8.Find the value of c that makes the expression be a perfect square trinomial p^2-30p+c

Answer 1

Hope this is the right one.

Problem 8
p^2 - 30p + c
Step One
Take 1/2 of - 30
1/2 * -30 = - 15

Step 2
Square -15
(-15)^2 = 225
c = 225

Problem Nine
$\text{x = }\dfrac{ -b \pm \sqrt{b^{2} - 4ac } }{2a}$
a = 1
b = 4
c = -15
$\text{x = }\dfrac{ -4 \pm \sqrt{4^{2} - 4*1*(-15) } }{2*1}$
$\text{x = }\dfrac{ -4 \pm \sqrt{\text{16} + \text{60} } }{2}$

x = [-4 +/- sqrt(76)] / 2
x = [-4 +/- 2*sqrt19]/2
x = [-4/2 +/- 2/2 sqrt[19]
x = - 2 +/- sqrt(19) 

x1 = - 2 + sqrt(19)
x2 = -2 - sqrt(19)

These two can be broken down more by finding the square root.
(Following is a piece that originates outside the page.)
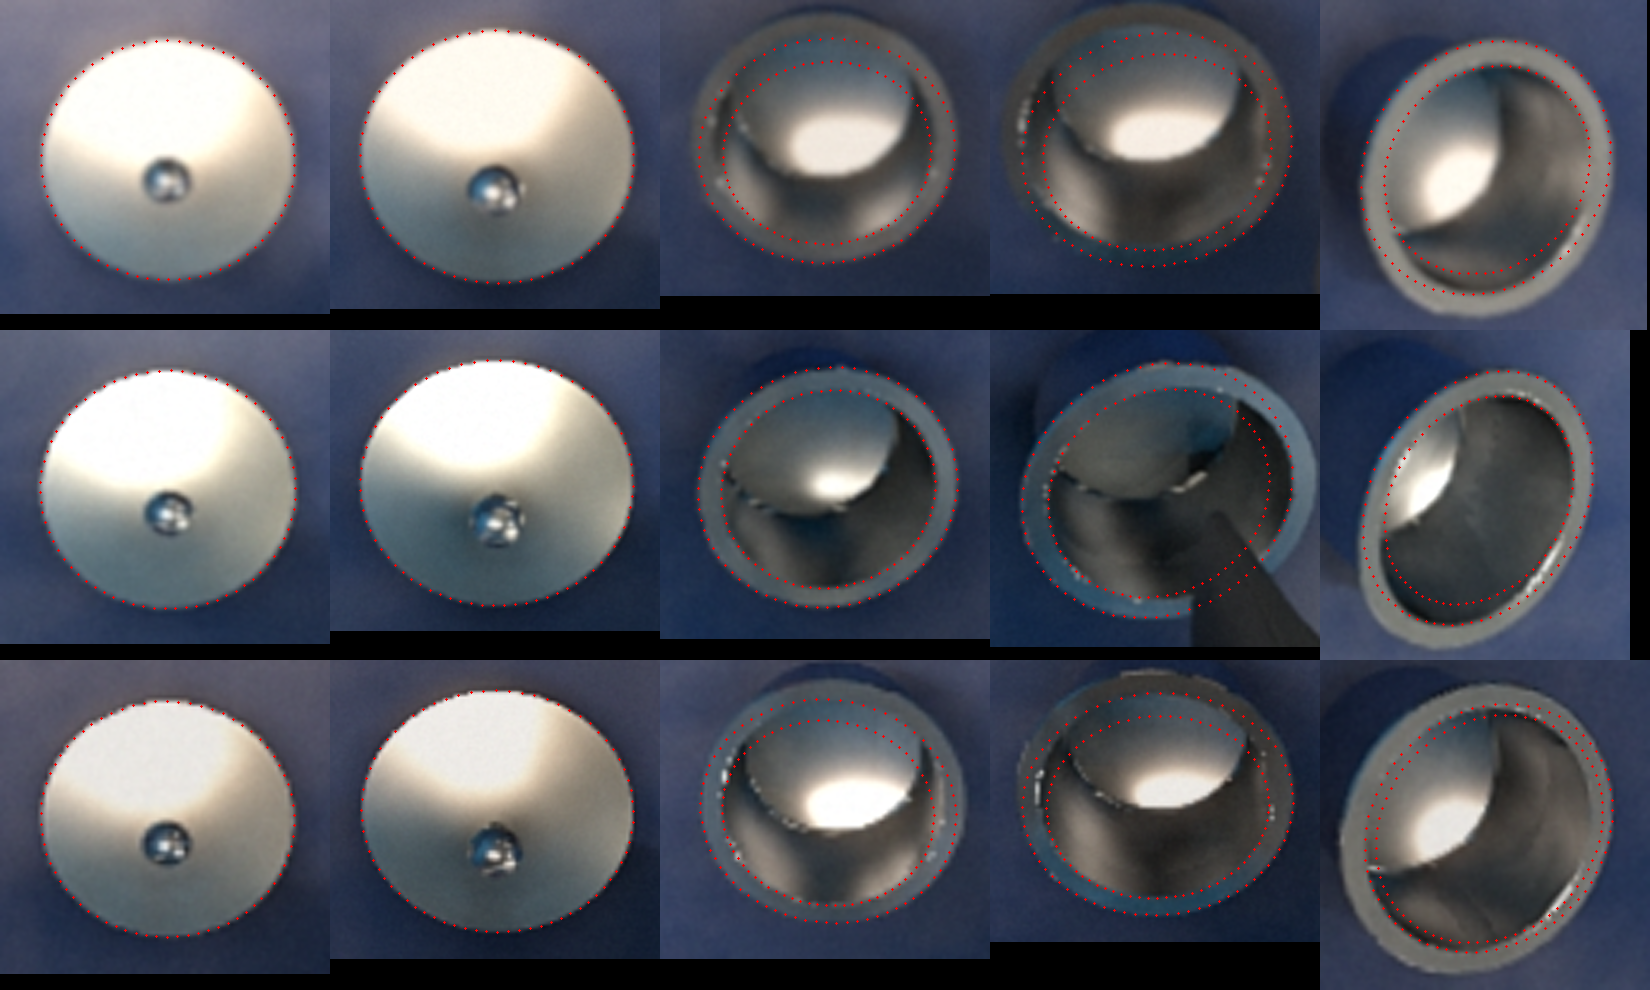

I will leave them the way they are.  It's just a calculator question if you want it to go into decimal form.

Problem Ten

a = 1
b = 4
c = -32

The discriminate is sqrt(b^2 - 4ac)
D = sqrt(b^2 - 4ac)
D = sqrt(4^2 - 4(1)(-32)
D = sqrt(16 - - 128)
D = sqrt(16 + 128)
D = sqrt(144)
D = +/- 12

Since D can equal + or minus 12 there must be 2 possible (and different) roots. As a matter of fact, this quadratic can be factored.
(x + 8)(x - 4) = y 
But that' s not what you were asked for.
The discriminate is >  0 so the roots are going to be real.
Answer; The discriminate is > 0 so there will be 2 real different roots.